6. Embrace the Lifelong Process

The practice of cultivating more maturity in and through our relationships is not for the faint-hearted. It’s arduous and laborious, but it is a life-giving practice. You see, this practice creates a positive feedback loop in our relationships.

As we leverage our closest relationships to practice self-differentiation, we feed life back into them. We begin showing up with more and more maturity in the very relationships we’re practicing in.

This deepens and strengthens the connection over time, which has unimaginable gifts for all those who are touched by the relationship.

A Final Note

This article is an homage to the late David Schnarch, who wrote the book Passionate Marriage and forever changed my view on love, passion, and life itself. Halfway through writing this, I learned of his passing. Dr. Schnarch inspired my thinking (and being) in my personal and professional life in inexplicable ways, and I’m forever changed by his work.

In a world obsessed with validating, coddling, and comforting, Dr. Schnarch reminded me of the importance of telling the truth, of individuality and self-ownership, and of growing up and taking responsibility for our role in the success of our relationships.
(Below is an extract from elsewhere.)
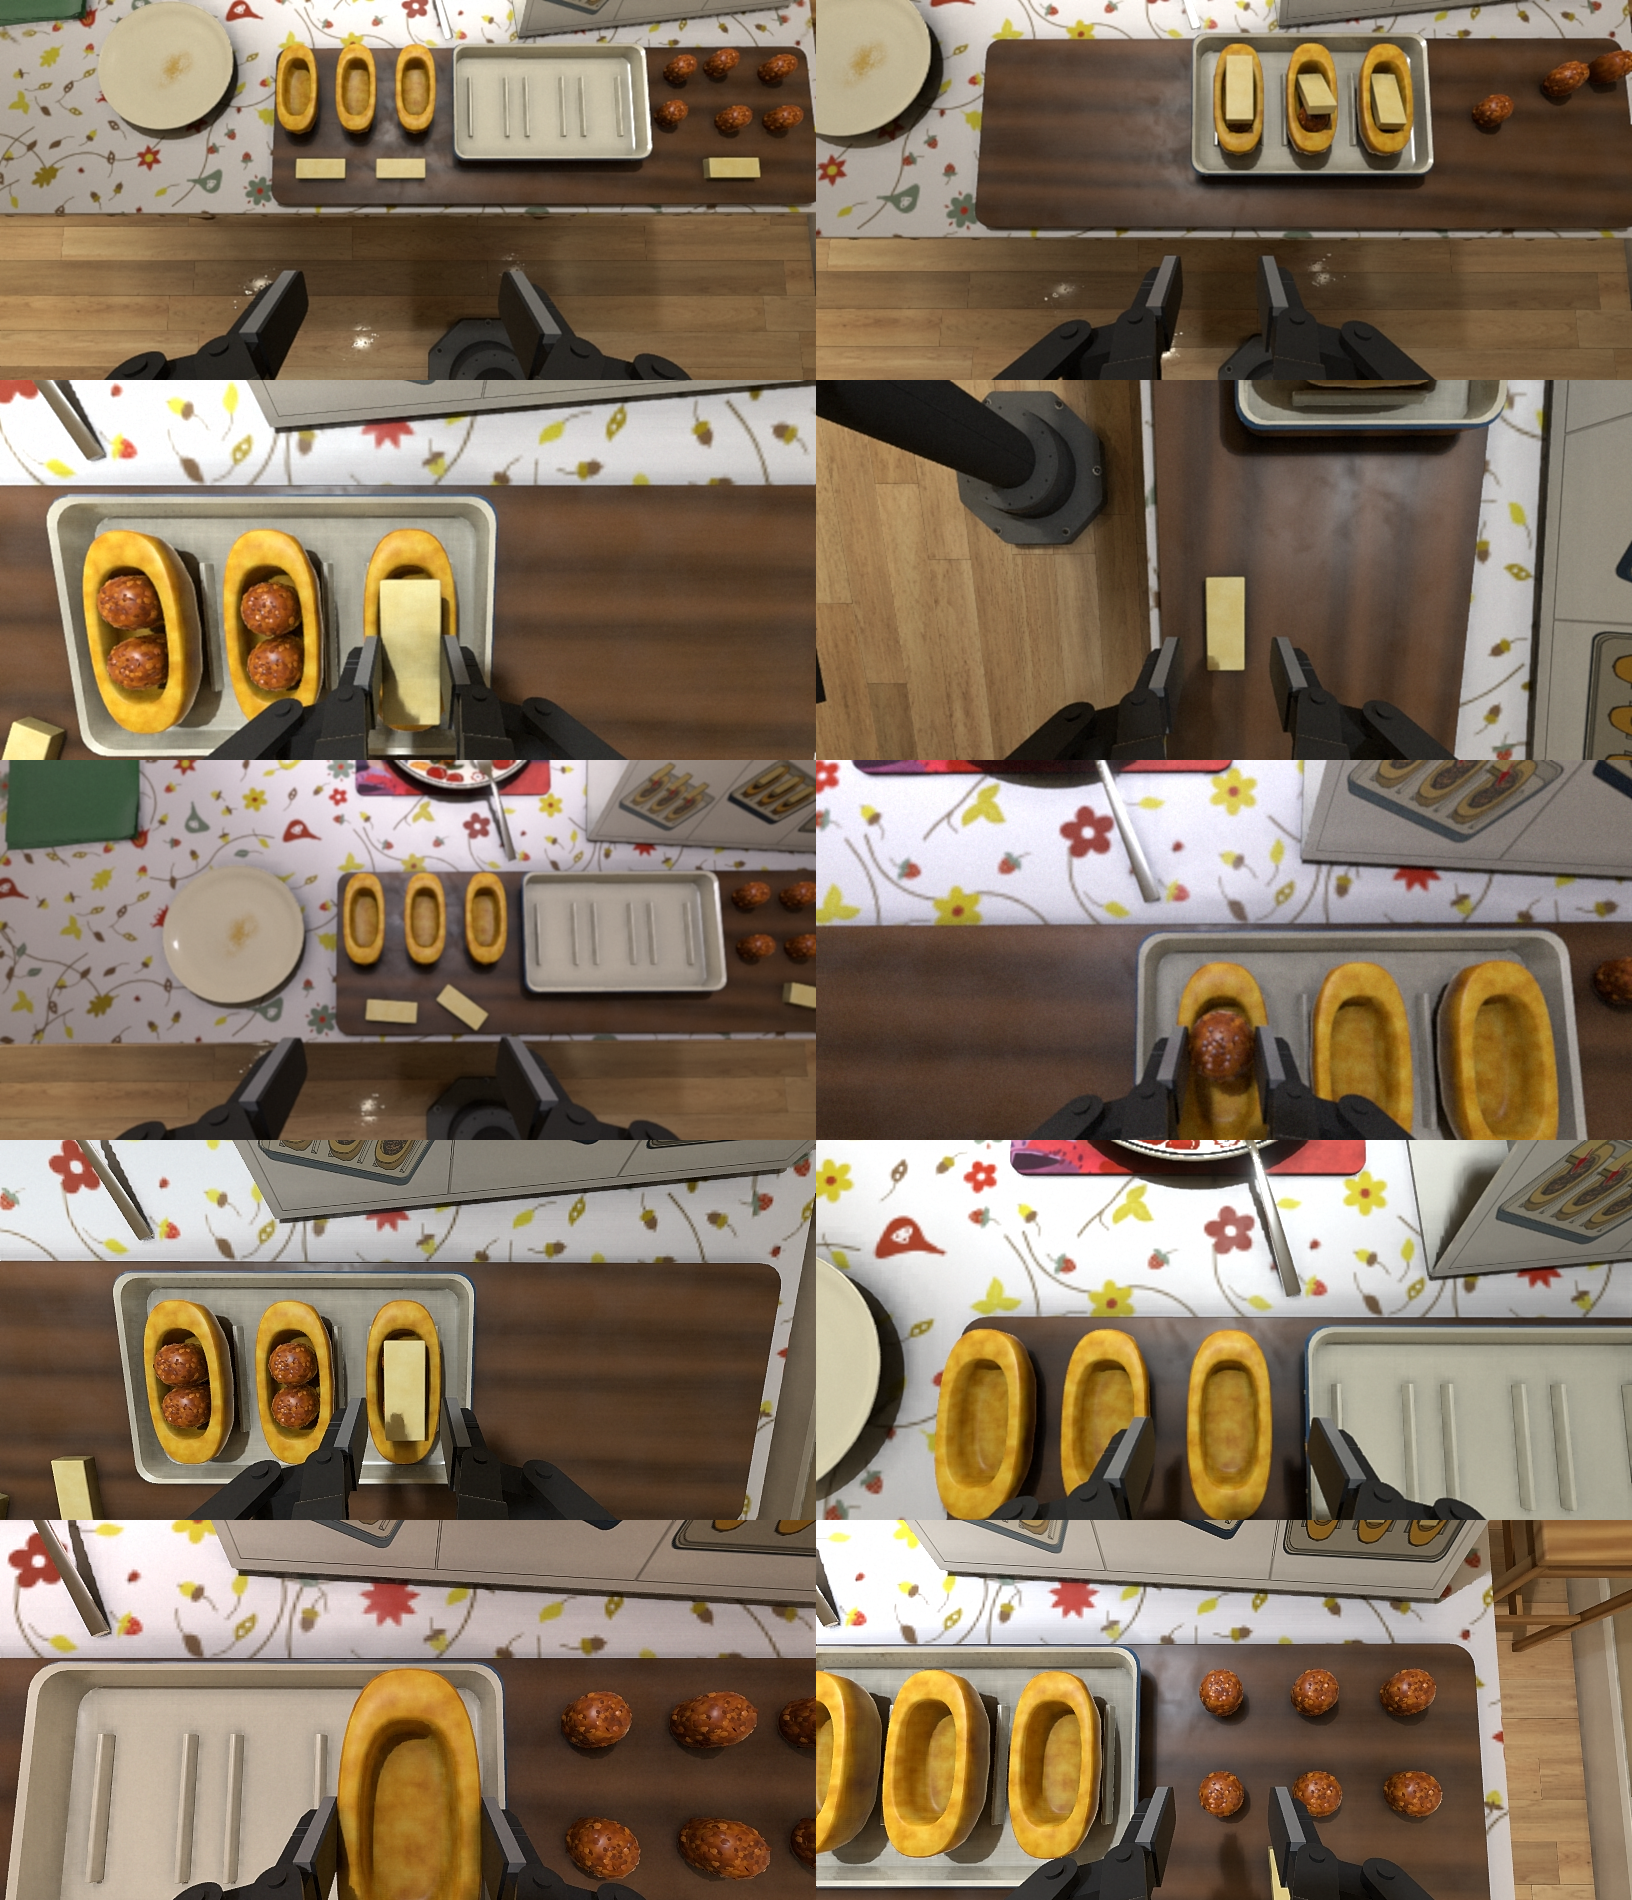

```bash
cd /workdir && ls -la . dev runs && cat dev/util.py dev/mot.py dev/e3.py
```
In a world obsessed with attachment and stability, he reminded me of the importance of passion, eros, alchemy, and the innate drive that exists within all living things to evolve.

Most importantly, he helped me believe in a version of love and relationships that is not about feeling good all the time, but rather about reaching our fullest potentials as humans, about spiritual realization, and about union with the Divine within ourselves, in the other, and in all that is.

May you Rest in Passion, Dr. Schnarch. Thank you, for everything.